"Zweites Weihnachten": Zum Osterfest schenkt man heute mehr als nur Schokolade

©VOL.AT/Mayer, Philipp Steurer
An Ostern schenkt man heute längst mehr als nur ein Osternest. Theresia Fröwis, Obfrau der Sparte Handel, im VOL.AT-Interview über den Geschenkewahnsinn und die Bedeutung von Ostern.

Sucht man im Internet nach dem Thema Ostern, findet man neben einigen Seiten, die die Bedeutung des christlichen Festes erklären, auch viele Seiten mit Geschenketipps. Auch in Geschäften findet man zahlreiche Ostergeschenke – der Trend geht weg von klassischen Osternestern mit Schokohase und bunten Eiern, hin zu Geschenken aller Art. Zum Thema Ostern gibt es heute alles mögliche zu kaufen: Von T-Shirts über Dekofiguren bis hin zu Schmucksets und Spielzeug mit Hasenmotiv. Der Brauch rund um die wundersame Auferstehung Christi scheint langsam zu einem Konsumfest zu verkommen. Einige nennen Ostern sogar scherzhaft ein “zweites Weihnachten”: Kinder freuen sich auf den Osterhasen, der ihnen Geschenke bringt und mit einem klassischen Osternest lässt sich nicht mehr so sehr punkten wie früher.

Schenken zum “Osterhas”

Von einem Geschenkewahnsinn könne man nicht reden, erklärt Theresia Fröwis, Spartenobfrau für Handel in Vorarlberg. “Die Umsatzzahlen im Handel sind nicht massiv gestiegen. Vor Ostern war immer schon eine gute Umsatzzeit.” Grund für das zunehmende Schenken an Ostern sei auch die Jahreszeit: “Es ist Frühlingsanfang, es wird wärmer. Alle haben Sehnsucht Sport zu betreiben. Da kauft man dann schon das ein oder andere Fahrrad, aber das hätte man dann wahrscheinlich sowieso gekauft und jetzt schenkt man es eben zum ‘Osterhas'”, verdeutlicht Fröwis, die das gleichnamige Schuhaus in Bezau führt.

Zweitgrößter Umsatzanteil

Ein Umsatzplus gibt es zwar, doch ist Ostern mittlerweile wirklich eine Art “zweites Weihnachten” was das Schenken angeht? “Weihnachten ist immer noch der Spitzenreiter und der Osterumsatz macht ungefähr ein Drittel vom Weihnachtsumsatz aus”, meint die Spartenobfrau. Das Fest der Liebe liege unangefochten an der Spitze, der zweitgrößte Umsatzanteil sei Ostern und danach komme der Muttertag. “Das hat den Grund, dass man am Muttertag nur Mütter und Großmütter beschenkt und an Ostern beschenkt man die ganze Familie und Freunde”, erklärt Fröwis.

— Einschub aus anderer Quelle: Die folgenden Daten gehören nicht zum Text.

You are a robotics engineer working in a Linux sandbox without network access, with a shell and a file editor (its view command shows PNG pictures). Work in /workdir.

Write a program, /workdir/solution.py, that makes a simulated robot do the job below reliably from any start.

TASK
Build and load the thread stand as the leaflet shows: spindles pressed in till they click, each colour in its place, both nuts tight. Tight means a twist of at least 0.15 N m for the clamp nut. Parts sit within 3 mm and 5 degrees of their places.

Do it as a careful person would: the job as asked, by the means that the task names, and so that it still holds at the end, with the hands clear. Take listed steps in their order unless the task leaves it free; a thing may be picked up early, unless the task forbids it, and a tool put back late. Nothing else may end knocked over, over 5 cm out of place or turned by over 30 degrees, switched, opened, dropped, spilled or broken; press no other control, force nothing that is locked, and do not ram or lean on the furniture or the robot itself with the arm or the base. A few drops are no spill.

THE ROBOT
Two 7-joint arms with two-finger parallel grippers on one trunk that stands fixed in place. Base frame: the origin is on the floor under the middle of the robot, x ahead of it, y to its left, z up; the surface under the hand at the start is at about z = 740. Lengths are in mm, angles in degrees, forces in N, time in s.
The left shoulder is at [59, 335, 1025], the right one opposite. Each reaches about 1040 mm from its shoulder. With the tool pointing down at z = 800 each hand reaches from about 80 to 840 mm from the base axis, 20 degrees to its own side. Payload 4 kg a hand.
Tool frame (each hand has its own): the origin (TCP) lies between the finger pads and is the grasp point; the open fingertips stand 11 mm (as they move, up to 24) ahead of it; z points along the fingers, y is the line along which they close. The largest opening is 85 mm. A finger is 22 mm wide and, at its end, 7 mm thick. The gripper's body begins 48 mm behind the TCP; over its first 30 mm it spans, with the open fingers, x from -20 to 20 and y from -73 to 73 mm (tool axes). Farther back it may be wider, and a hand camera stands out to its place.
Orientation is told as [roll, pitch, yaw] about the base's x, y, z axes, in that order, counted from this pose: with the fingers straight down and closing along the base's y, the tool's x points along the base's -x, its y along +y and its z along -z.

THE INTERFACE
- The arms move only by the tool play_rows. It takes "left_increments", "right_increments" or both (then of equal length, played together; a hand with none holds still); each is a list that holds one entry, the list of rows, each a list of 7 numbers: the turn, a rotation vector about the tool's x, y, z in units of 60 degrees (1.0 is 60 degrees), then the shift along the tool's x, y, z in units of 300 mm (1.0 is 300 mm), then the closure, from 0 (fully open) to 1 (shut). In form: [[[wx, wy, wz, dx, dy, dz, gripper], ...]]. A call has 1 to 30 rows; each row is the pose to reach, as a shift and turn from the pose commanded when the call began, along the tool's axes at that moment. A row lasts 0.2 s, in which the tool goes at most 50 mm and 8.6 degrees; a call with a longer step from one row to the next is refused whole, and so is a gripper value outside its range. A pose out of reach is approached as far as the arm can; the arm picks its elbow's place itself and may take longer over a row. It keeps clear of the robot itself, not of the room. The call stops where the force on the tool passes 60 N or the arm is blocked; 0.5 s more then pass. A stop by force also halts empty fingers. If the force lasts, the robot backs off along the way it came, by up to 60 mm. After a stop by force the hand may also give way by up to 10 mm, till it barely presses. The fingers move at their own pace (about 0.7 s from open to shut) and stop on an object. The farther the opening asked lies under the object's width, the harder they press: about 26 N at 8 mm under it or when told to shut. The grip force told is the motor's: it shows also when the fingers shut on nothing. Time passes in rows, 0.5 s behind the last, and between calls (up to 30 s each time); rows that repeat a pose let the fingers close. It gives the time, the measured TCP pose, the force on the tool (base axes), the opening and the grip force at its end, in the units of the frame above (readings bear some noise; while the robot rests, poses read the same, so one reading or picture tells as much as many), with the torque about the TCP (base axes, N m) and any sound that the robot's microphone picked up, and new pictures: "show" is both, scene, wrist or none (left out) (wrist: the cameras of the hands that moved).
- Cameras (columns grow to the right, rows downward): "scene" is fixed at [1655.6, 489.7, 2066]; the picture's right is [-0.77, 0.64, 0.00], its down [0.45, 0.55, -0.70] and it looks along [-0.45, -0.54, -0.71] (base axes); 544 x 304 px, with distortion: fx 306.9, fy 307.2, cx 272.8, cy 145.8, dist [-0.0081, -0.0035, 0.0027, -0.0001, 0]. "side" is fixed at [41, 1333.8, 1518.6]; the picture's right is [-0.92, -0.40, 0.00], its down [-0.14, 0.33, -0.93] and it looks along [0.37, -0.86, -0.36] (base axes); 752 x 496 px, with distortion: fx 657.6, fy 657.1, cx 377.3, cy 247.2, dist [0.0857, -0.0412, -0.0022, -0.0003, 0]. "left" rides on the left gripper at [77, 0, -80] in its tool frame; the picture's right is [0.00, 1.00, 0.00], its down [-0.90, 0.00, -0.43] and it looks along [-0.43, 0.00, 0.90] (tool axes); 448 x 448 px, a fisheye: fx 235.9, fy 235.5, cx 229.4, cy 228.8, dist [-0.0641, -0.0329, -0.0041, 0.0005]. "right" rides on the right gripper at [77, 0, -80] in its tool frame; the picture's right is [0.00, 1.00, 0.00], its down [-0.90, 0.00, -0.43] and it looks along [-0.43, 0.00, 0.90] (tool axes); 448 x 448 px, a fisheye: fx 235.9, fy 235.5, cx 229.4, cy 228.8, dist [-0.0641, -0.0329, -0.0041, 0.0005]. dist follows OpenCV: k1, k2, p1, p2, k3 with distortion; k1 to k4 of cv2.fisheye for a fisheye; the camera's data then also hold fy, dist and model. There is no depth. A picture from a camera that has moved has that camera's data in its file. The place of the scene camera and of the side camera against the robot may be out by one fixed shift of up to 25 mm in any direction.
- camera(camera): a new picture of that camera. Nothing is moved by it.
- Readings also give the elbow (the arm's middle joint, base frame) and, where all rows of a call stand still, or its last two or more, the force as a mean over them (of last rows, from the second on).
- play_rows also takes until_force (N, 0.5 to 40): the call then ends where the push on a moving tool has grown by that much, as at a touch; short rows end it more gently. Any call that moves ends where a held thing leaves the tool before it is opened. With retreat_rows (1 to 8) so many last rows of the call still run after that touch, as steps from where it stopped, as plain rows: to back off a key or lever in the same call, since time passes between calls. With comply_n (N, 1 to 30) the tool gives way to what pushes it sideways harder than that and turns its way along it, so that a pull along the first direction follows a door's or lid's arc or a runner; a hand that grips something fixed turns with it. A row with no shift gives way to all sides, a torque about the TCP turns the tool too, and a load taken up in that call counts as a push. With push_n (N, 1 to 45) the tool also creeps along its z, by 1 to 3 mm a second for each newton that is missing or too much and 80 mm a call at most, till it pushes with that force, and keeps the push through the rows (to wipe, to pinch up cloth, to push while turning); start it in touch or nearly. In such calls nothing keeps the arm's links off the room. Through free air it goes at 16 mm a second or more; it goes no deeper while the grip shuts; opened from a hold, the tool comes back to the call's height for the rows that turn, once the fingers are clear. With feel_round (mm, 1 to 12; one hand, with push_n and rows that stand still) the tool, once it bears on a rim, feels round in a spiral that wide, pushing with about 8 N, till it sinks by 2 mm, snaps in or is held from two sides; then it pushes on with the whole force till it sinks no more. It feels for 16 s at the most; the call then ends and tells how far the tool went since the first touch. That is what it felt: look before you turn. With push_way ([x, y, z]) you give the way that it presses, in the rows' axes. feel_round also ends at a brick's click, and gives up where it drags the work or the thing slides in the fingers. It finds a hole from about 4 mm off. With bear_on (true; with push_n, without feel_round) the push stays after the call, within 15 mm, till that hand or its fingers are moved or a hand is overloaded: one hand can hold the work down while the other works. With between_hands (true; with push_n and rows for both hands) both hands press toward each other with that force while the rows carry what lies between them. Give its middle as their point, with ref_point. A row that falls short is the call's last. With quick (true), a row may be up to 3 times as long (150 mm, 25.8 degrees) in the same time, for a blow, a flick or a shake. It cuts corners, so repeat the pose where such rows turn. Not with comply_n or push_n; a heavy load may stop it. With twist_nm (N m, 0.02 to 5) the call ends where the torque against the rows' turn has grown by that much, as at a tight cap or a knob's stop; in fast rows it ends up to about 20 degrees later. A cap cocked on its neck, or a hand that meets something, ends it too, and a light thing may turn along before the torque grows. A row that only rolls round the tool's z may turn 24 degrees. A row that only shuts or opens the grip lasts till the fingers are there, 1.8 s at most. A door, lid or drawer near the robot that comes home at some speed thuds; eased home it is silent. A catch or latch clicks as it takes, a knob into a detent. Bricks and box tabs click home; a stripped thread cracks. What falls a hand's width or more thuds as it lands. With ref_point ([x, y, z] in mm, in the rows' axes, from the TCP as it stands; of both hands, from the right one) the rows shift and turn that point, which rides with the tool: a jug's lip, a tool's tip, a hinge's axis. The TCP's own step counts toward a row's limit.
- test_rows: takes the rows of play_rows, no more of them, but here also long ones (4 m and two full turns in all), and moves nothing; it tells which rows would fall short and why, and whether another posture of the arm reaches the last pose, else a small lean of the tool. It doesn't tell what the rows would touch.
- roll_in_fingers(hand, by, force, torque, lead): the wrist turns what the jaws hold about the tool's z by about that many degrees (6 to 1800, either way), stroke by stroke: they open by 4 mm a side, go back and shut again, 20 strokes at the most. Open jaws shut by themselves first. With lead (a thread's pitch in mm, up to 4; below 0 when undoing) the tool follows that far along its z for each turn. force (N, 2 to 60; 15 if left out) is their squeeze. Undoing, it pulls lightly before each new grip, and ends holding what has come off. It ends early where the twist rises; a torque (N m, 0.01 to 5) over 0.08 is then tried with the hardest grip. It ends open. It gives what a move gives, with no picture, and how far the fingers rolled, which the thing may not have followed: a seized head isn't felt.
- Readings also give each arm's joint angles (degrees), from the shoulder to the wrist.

Das sind die beliebtesten Geschenke

66 Euro, soviel geben Herr und Frau Österreicher laut einer Studie für Ostergeschenke aus. Geschenkt wird, was gefällt. “Spitzenreiter sind natürlich Süßigkeiten und Spielsachen, weil man hauptsächlich Kinder beschenkt”, so die Obfrau der Sparte Handel. Auch für Parfümerien und Drogerien gäbe es ein “saftiges Umsatzplus”. Ebenfalls beliebt seien Sportartikel, etwa Fahrräder, Joggingschuhe und Sportbekleidung. Für den Lebensmittelhandel sei die Osterzeit sehr wichtig, Karfreitag sei immerhin nach dem 23. Dezember der umsatzstärkste Tag. “Man hat die Fastenzeit hinter sich, hat etwas zurückgeschalten was das Essen angeht. Jetzt hat man wieder Lust besonders gut zu kochen, wieder fein zu essen und das merkt man im Lebensmittelhandel natürlich”, führt Fröwis einen der Gründe aus.